Perhaps most notably absent are the casinos, including the MGM and Mandalay Bay, which operate casinos in Jean and Primm.

They have not lobbied for the airport, Reid and Gibbons say.

The Las Vegas Convention and Visitors Authority has been only slightly more vocal.

"The benefit to tourism is that you would reduce congestion, not only of cargo traffic, but in general aviation and make more room to generate more passenger flow both domestically and internationally," said the LVCVA's Bill Mahaffey, transportation manager.

Interviews with other business interests, including warehouse operators, railroad owners, construction companies, developers and delivery services consistently revealed that few know -- or admit knowing -- anything about the Ivanpah proposal.

Among those who said they had scarcely heard of the proposal were spokesmen with cargo shippers United Parcel Service and the U.S. Postal Service, Bechtel Corp. of Nevada, which is overseeing airport projects at McCarran Airport, Union Pacific Railroad and several airlines.

Others who had heard little of Ivanpah include the Air Transportation Association, which represents major airlines, the Air Forwarders Association, a leading air cargo association and the National Industrial Transportation League Shippers Association.

Construction companies stand to gain millions in lucrative contracts with a major capital project like an airport.

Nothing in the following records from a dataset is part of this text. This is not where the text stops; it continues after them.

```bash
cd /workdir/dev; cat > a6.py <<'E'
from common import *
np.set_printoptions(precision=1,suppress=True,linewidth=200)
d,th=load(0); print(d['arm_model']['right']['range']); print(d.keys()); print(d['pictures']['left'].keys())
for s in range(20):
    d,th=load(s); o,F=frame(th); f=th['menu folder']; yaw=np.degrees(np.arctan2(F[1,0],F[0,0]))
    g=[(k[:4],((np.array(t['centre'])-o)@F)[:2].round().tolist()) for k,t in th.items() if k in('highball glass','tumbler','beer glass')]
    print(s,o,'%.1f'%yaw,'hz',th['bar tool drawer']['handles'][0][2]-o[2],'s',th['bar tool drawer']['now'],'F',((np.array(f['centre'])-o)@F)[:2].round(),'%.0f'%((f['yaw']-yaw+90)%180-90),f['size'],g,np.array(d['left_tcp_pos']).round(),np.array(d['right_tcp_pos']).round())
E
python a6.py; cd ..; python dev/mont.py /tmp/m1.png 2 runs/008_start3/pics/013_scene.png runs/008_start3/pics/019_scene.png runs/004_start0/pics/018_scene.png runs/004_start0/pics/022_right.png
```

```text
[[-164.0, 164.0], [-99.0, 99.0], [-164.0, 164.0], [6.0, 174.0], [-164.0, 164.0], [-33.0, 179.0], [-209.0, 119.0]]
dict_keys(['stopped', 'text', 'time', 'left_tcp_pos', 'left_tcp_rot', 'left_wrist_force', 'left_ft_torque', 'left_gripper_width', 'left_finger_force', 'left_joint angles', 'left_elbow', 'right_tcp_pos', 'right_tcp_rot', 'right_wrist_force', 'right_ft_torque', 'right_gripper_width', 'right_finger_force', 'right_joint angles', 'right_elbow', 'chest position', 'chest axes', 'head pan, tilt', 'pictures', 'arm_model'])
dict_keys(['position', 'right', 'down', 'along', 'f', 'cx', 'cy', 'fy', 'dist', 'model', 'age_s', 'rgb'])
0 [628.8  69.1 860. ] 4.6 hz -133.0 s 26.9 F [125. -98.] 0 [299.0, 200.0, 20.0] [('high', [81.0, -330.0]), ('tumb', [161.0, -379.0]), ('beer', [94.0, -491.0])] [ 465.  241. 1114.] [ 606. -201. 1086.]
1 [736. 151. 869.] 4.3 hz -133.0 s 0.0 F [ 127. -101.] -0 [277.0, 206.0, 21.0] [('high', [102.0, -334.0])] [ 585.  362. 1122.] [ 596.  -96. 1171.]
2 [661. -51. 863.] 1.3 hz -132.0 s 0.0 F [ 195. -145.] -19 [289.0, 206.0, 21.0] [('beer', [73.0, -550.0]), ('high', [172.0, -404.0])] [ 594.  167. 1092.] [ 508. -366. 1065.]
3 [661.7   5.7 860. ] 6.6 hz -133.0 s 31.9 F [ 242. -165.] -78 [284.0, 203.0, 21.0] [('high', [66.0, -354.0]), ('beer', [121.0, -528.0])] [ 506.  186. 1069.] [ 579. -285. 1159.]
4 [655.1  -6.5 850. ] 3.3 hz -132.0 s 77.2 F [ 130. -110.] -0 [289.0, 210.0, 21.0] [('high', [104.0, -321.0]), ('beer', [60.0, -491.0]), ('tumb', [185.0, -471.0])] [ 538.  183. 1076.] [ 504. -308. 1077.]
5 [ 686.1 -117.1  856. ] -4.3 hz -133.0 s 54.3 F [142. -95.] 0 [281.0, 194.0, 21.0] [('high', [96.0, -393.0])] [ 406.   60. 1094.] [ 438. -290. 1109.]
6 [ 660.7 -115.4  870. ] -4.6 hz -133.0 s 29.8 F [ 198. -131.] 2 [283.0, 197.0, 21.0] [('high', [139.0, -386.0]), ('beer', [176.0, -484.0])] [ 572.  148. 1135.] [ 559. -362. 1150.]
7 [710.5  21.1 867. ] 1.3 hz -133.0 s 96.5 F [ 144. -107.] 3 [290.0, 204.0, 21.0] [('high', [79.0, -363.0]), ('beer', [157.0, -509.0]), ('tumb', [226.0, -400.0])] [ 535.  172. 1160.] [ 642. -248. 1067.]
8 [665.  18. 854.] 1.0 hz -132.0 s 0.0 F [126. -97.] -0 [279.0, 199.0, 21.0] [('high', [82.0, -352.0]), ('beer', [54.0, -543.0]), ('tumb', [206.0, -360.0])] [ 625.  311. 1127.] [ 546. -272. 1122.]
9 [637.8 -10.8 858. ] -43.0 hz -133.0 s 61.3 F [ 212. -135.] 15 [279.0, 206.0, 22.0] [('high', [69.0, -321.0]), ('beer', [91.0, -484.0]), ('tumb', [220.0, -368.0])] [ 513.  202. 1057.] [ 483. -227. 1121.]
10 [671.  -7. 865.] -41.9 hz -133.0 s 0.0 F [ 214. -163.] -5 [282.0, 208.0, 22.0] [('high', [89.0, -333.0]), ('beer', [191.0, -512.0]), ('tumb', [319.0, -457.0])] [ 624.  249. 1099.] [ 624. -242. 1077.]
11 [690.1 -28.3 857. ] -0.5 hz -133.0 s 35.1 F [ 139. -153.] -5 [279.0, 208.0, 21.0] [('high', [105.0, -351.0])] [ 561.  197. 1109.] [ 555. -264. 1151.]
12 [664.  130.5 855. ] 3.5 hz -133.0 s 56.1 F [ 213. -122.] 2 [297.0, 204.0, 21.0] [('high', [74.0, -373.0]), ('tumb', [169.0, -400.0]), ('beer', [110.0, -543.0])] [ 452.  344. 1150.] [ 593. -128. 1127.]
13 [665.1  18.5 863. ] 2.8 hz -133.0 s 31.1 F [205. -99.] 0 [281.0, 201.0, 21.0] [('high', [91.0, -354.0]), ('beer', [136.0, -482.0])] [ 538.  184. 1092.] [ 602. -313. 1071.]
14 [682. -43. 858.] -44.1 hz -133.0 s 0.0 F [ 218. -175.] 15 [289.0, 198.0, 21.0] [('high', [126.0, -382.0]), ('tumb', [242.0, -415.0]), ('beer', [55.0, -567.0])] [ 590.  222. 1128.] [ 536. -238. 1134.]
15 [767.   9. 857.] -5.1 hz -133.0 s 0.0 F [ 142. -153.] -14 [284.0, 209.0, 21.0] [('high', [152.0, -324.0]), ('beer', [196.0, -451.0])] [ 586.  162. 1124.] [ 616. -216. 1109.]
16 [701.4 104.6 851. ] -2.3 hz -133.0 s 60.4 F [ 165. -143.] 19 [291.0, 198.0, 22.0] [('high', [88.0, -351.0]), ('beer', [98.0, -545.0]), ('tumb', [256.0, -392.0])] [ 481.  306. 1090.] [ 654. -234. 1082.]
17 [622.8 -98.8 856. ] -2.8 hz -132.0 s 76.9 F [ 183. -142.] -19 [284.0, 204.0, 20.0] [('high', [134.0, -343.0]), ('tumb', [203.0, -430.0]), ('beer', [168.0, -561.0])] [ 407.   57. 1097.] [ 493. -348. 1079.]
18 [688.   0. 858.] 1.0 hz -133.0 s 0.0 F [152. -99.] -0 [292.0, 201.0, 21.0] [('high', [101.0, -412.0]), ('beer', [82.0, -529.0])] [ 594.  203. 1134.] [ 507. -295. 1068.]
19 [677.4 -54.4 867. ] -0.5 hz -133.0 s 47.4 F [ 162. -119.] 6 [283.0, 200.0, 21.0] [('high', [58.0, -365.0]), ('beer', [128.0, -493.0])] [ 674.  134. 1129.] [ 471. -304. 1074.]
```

But officials at Southern Nevada's largest construction association, Associated General Contractors, haven't thought much about Ivanpah.

"We certainly do lobby for pro-growth initiatives, but not necessarily specifically for the Ivanpah Airport," Tony Illia, an AGC spokesman, said.

"To be perfectly honest with you, I wasn't aware if this was an actual proposal or a pie-in-the-sky kind of thing," added Corey Newcome, project manager for Las Vegas Paving Corp., which has done major runway projects at McCarran. "But we'd certainly be interested."

For now, most corporations are watching to see what Congress does with the Ivanpah proposal, officials say.

"I hope it passes next session, and I hope it passes early on in the session," Gibbons said. "Each year that we delay passage of this bill we get perilously close to not being able to meet the traveling needs of the people visiting Las Vegas."